Слепые подсолнухи
Шрифт:
Было видно, как полковник и его супруга устроились против Хуана Сенры, который оставался спокойным в ожидании объяснений, что происходит.
Было видно, как пожилая женщина, укутанная в потрепанную каракулевую шубу, неторопливо вынула из сумки фотографию, протянула ее заключенному и тот кивнул в знак согласия.
Сержант Эдельмиро не мог расслышать ни слова из того, что говорил Хуан Сенра, простодушно и чистосердечно рассказывающий родителям, каким был их сын, Мигель Эймар. Говорил о его необузданном, своевольном характере и неустрашимой отваге, которую тот проявил, отказываясь покинуть уже обреченный Мадрид. Сержант Эдельмиро не мог слышать историй, которые искусно плел Хуан Сенра матери Мигеля. Лицо пожилой женщины все более озарялось внутренним светом — по мере того, как каменные пласты
Сержант Эдельмиро не мог интуитивно почувствовать — война не оставляет места чувствительности, особенно в восприятии мелких деталей, — что инстинкт выживания заставил Хуана Сенру поддаться чувству жалости к женщине, обезумевшей от горя, и следовать за этим чувством жалости до тех пор, пока он не понял, что слышит то, что называется предсмертным хрипом.

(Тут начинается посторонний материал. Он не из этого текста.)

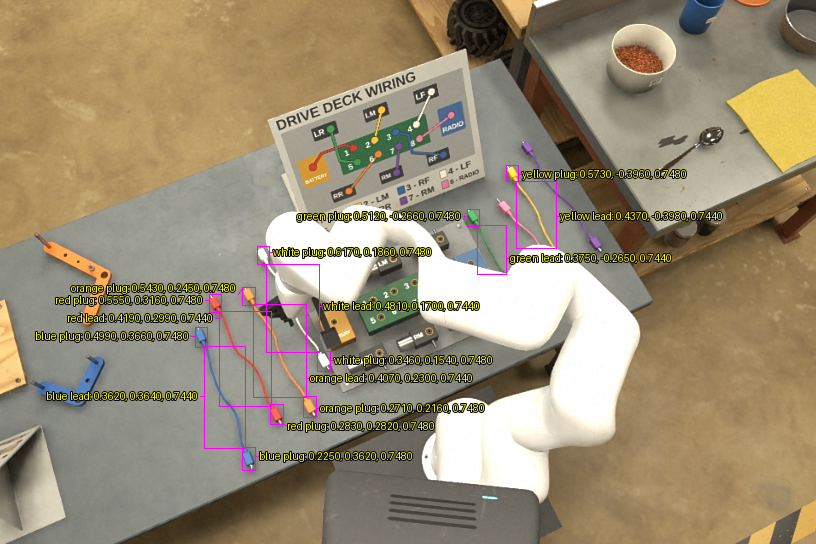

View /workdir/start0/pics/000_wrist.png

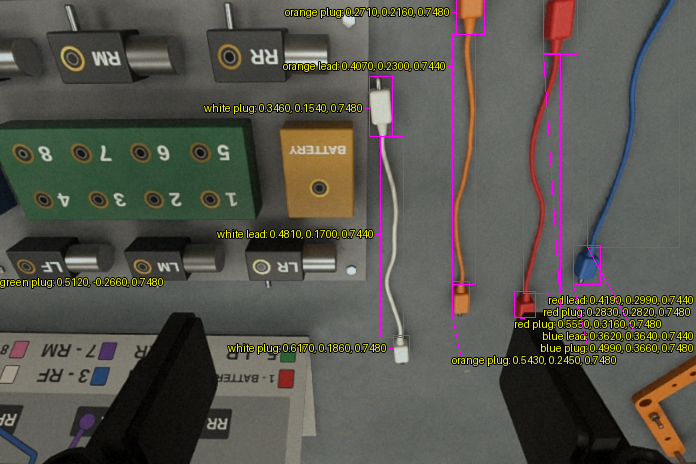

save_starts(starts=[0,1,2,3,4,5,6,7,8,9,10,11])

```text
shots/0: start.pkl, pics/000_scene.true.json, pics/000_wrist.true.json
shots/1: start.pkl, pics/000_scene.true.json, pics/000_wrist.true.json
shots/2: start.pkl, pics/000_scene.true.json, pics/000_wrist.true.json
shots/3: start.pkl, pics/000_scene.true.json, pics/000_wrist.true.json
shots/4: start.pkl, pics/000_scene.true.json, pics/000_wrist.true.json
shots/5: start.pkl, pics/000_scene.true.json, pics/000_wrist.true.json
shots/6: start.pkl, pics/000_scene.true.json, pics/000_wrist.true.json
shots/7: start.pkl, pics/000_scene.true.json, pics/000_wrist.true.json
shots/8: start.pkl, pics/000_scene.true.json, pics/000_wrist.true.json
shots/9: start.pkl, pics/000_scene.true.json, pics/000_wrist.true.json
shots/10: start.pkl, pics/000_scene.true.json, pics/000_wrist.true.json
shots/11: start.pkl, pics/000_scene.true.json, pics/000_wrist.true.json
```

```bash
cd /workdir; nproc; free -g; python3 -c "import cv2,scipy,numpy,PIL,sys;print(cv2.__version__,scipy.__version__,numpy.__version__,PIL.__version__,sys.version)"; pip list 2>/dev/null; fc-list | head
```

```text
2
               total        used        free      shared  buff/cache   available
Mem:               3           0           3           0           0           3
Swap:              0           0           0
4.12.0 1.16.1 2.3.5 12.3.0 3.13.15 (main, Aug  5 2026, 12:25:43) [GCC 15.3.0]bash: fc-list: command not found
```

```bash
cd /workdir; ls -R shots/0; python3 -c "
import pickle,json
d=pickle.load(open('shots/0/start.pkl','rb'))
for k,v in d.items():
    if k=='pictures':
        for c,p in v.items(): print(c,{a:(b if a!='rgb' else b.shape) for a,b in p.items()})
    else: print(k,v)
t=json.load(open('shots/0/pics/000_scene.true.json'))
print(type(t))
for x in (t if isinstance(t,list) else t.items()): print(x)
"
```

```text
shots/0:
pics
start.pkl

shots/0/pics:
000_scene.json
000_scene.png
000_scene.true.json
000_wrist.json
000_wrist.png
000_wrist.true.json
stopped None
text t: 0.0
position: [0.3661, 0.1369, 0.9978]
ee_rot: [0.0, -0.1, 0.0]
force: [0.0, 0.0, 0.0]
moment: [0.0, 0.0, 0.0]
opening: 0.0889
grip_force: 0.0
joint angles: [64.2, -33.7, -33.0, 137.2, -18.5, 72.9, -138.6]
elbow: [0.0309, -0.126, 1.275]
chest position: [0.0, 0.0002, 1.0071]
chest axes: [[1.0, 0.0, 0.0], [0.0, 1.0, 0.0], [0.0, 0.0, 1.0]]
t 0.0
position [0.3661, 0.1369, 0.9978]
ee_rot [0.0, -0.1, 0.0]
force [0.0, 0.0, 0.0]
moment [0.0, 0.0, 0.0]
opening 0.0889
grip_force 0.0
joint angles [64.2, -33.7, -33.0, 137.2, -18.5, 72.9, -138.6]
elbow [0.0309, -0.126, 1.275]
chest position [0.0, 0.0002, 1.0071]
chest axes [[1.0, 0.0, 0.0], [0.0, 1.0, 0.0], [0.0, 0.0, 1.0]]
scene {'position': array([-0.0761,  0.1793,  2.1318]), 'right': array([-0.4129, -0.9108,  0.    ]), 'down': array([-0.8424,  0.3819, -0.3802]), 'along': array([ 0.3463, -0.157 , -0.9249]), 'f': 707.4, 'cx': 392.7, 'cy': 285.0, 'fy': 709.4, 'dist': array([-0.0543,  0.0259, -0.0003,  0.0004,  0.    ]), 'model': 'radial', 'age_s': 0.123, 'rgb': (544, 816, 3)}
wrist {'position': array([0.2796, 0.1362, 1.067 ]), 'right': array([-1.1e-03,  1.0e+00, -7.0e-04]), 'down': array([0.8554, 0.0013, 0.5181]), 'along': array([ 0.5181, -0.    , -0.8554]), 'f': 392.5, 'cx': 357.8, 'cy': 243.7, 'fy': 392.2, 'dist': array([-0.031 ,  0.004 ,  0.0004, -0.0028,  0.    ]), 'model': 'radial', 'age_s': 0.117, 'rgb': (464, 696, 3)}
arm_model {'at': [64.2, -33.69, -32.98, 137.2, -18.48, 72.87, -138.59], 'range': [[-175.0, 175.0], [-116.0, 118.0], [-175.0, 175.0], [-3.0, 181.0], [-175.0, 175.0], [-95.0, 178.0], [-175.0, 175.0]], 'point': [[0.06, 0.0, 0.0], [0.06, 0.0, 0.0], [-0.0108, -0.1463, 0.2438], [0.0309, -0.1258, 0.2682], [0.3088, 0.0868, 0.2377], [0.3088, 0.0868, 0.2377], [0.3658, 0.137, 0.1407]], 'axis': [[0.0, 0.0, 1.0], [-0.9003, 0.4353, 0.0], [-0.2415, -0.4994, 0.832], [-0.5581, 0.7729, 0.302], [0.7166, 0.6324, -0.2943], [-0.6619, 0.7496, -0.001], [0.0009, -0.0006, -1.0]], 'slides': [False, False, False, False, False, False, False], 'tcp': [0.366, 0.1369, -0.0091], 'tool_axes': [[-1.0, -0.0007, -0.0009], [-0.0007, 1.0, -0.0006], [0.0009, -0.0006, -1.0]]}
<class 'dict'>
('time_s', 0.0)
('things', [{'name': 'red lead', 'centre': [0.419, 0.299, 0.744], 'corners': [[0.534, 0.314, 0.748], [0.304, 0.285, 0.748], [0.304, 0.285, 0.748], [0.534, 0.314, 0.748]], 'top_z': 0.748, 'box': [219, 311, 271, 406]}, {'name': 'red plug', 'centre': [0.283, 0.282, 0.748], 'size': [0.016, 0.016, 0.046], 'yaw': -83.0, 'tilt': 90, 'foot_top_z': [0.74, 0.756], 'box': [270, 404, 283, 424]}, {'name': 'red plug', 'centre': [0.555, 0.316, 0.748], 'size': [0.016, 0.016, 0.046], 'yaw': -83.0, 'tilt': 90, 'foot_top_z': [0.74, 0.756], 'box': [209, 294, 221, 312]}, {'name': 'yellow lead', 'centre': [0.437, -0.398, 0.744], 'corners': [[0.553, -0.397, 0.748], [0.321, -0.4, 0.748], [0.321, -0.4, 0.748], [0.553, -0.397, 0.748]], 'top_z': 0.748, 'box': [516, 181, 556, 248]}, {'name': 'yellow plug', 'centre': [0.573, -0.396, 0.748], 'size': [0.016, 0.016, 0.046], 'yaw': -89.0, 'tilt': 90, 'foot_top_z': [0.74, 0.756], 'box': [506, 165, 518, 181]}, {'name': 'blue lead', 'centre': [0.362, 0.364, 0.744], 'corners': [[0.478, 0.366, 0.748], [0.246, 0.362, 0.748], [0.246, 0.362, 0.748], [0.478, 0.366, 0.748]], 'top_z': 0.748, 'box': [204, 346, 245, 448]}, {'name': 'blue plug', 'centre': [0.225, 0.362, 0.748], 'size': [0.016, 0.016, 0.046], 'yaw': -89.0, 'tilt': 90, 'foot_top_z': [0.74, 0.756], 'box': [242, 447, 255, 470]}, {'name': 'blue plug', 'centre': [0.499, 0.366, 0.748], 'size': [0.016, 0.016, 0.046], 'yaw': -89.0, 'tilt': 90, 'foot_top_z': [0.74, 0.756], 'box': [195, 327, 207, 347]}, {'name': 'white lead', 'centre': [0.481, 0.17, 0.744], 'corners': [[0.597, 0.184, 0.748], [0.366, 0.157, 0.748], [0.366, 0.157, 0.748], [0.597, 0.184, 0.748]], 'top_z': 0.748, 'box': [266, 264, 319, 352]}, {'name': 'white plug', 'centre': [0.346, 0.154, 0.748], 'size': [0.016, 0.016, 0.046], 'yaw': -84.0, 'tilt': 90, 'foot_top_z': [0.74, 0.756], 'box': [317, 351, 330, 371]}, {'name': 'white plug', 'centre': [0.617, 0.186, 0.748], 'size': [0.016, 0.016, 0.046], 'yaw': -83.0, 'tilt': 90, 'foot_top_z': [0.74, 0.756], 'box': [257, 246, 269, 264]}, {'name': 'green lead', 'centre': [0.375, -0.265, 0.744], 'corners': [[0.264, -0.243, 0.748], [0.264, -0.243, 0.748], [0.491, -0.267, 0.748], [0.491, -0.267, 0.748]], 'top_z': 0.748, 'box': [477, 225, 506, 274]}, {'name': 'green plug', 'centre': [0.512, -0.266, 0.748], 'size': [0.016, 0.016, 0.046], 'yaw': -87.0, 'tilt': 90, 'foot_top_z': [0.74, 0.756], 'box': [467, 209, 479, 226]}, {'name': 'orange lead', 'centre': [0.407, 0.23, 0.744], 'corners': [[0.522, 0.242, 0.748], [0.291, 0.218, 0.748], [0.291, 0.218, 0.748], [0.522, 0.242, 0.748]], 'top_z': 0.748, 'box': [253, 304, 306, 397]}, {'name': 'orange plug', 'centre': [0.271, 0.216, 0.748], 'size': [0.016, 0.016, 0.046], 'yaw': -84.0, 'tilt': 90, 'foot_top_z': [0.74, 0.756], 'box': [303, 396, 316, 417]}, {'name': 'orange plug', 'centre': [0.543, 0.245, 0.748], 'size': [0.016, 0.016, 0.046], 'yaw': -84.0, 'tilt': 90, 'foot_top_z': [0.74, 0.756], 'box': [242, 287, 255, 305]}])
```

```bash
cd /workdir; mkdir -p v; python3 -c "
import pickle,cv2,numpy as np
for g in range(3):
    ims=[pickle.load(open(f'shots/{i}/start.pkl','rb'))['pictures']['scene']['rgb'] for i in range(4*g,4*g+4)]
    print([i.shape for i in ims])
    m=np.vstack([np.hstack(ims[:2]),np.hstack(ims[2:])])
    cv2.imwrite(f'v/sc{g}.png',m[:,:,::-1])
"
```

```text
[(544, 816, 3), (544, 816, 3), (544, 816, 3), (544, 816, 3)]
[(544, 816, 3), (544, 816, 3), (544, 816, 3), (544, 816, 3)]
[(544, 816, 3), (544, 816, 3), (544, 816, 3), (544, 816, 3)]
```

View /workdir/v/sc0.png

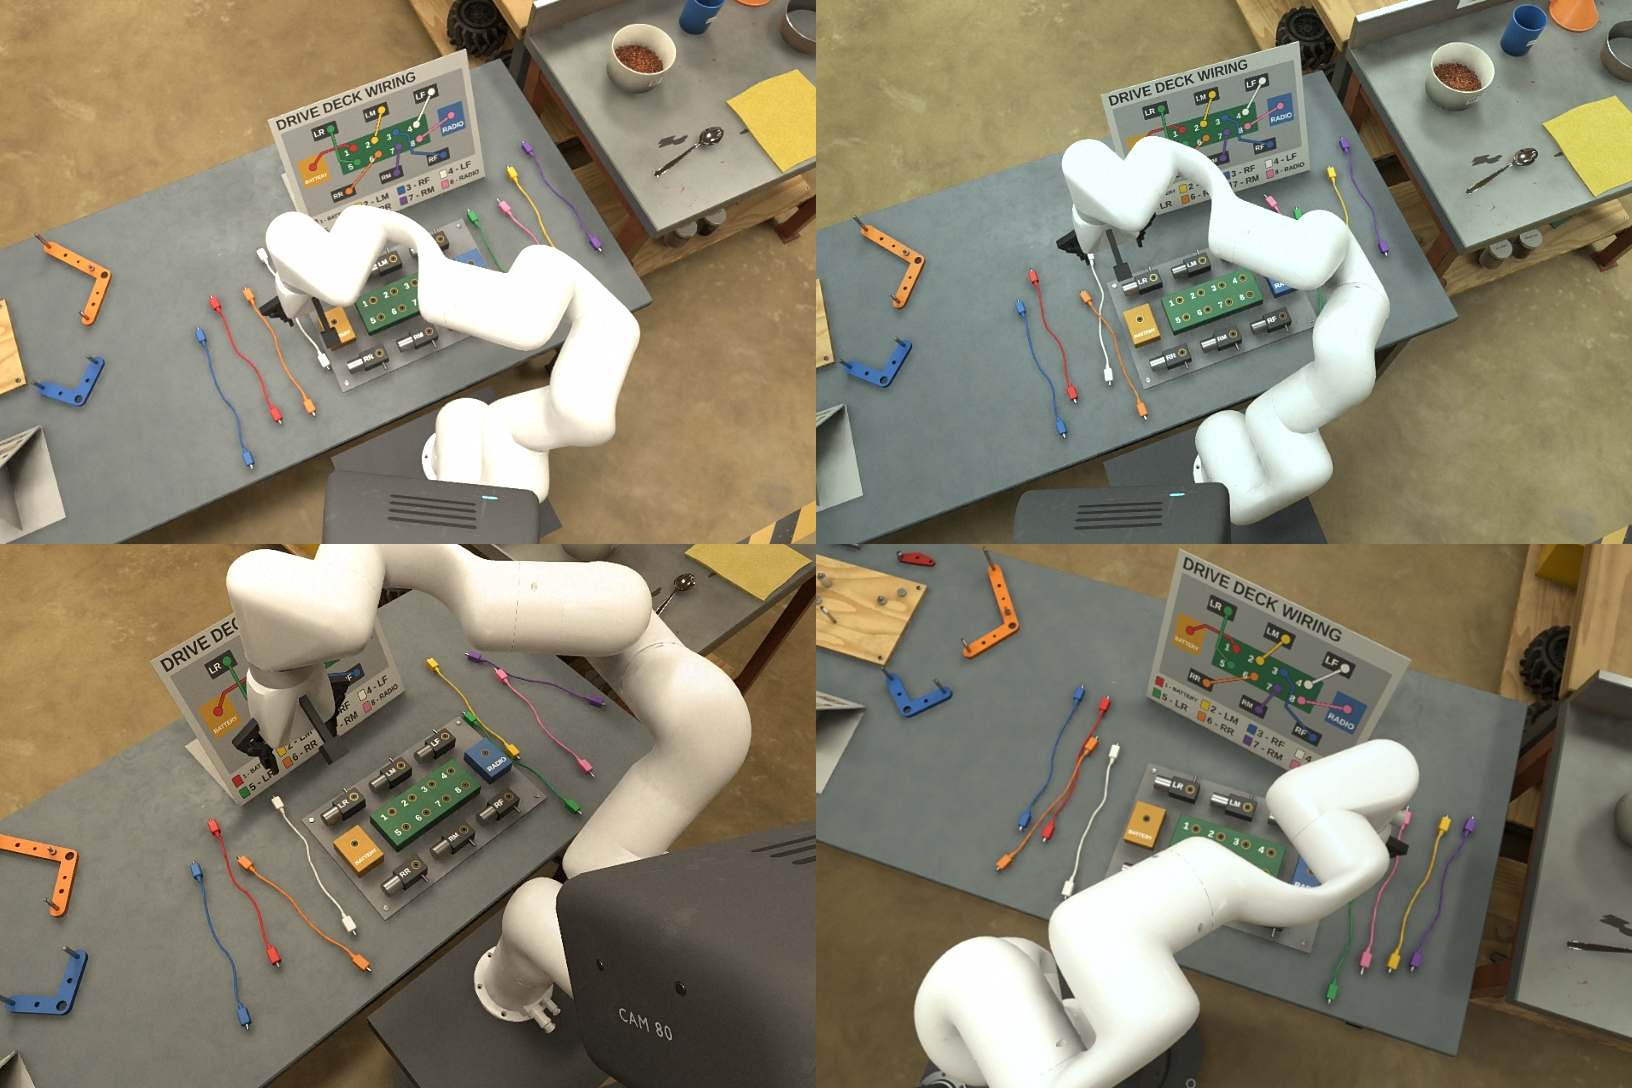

Единственное, что сержанту было видно: пожилая дама подошла вплотную к заключенному Сенре, который во власти собственного красноречия все говорил и говорил без остановки. Говорил монотонно, многословно, отвечая на короткие вопросы пожилой дамы, супруги полковника. С огромным удивлением сержант увидел, как пожилая дама по-матерински нежно взяла заключенного за руку и усадила его на скамью рядом с растерянным полковником. Скамья стояла по правой стороне камеры, за дверью, оттого сержанту в проем не все было видно. Один из караульных попросил разрешения свернуть сигарету, и все трое немых свидетелей с облегчением отмахнулись от того, что происходило в камере. Никто из них не решился спросить о чем-либо старшего по званию.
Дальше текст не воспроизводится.